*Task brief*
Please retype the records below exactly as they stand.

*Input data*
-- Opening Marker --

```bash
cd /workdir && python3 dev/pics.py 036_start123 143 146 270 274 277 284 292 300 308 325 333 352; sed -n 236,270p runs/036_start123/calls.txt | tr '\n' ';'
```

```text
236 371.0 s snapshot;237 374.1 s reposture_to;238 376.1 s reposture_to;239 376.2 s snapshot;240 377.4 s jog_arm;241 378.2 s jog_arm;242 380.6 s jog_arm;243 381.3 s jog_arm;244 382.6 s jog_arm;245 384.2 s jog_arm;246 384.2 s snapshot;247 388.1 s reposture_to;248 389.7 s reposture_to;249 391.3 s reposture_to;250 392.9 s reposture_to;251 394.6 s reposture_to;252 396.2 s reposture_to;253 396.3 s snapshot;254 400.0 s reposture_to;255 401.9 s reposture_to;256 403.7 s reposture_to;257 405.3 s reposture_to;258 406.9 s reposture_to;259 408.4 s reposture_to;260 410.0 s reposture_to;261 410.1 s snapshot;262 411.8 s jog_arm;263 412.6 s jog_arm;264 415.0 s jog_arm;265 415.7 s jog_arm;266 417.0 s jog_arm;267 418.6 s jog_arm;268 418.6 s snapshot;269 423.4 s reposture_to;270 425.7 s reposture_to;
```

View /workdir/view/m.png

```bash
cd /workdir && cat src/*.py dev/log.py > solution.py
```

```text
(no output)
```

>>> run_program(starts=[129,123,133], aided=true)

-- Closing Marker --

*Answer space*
```bash
cd /workdir && python3 dev/pics.py 036_start123 143 146 270 274 277 284 292 300 308 325 333 352; sed -n 236,270p runs/036_start123/calls.txt | tr '\n' ';'
```

```text
236 371.0 s snapshot;237 374.1 s reposture_to;238 376.1 s reposture_to;239 376.2 s snapshot;240 377.4 s jog_arm;241 378.2 s jog_arm;242 380.6 s jog_arm;243 381.3 s jog_arm;244 382.6 s jog_arm;245 384.2 s jog_arm;246 384.2 s snapshot;247 388.1 s reposture_to;248 389.7 s reposture_to;249 391.3 s reposture_to;250 392.9 s reposture_to;251 394.6 s reposture_to;252 396.2 s reposture_to;253 396.3 s snapshot;254 400.0 s reposture_to;255 401.9 s reposture_to;256 403.7 s reposture_to;257 405.3 s reposture_to;258 406.9 s reposture_to;259 408.4 s reposture_to;260 410.0 s reposture_to;261 410.1 s snapshot;262 411.8 s jog_arm;263 412.6 s jog_arm;264 415.0 s jog_arm;265 415.7 s jog_arm;266 417.0 s jog_arm;267 418.6 s jog_arm;268 418.6 s snapshot;269 423.4 s reposture_to;270 425.7 s reposture_to;
```

View /workdir/view/m.png

```bash
cd /workdir && cat src/*.py dev/log.py > solution.py
```

```text
(no output)
```

>>> run_program(starts=[129,123,133], aided=true)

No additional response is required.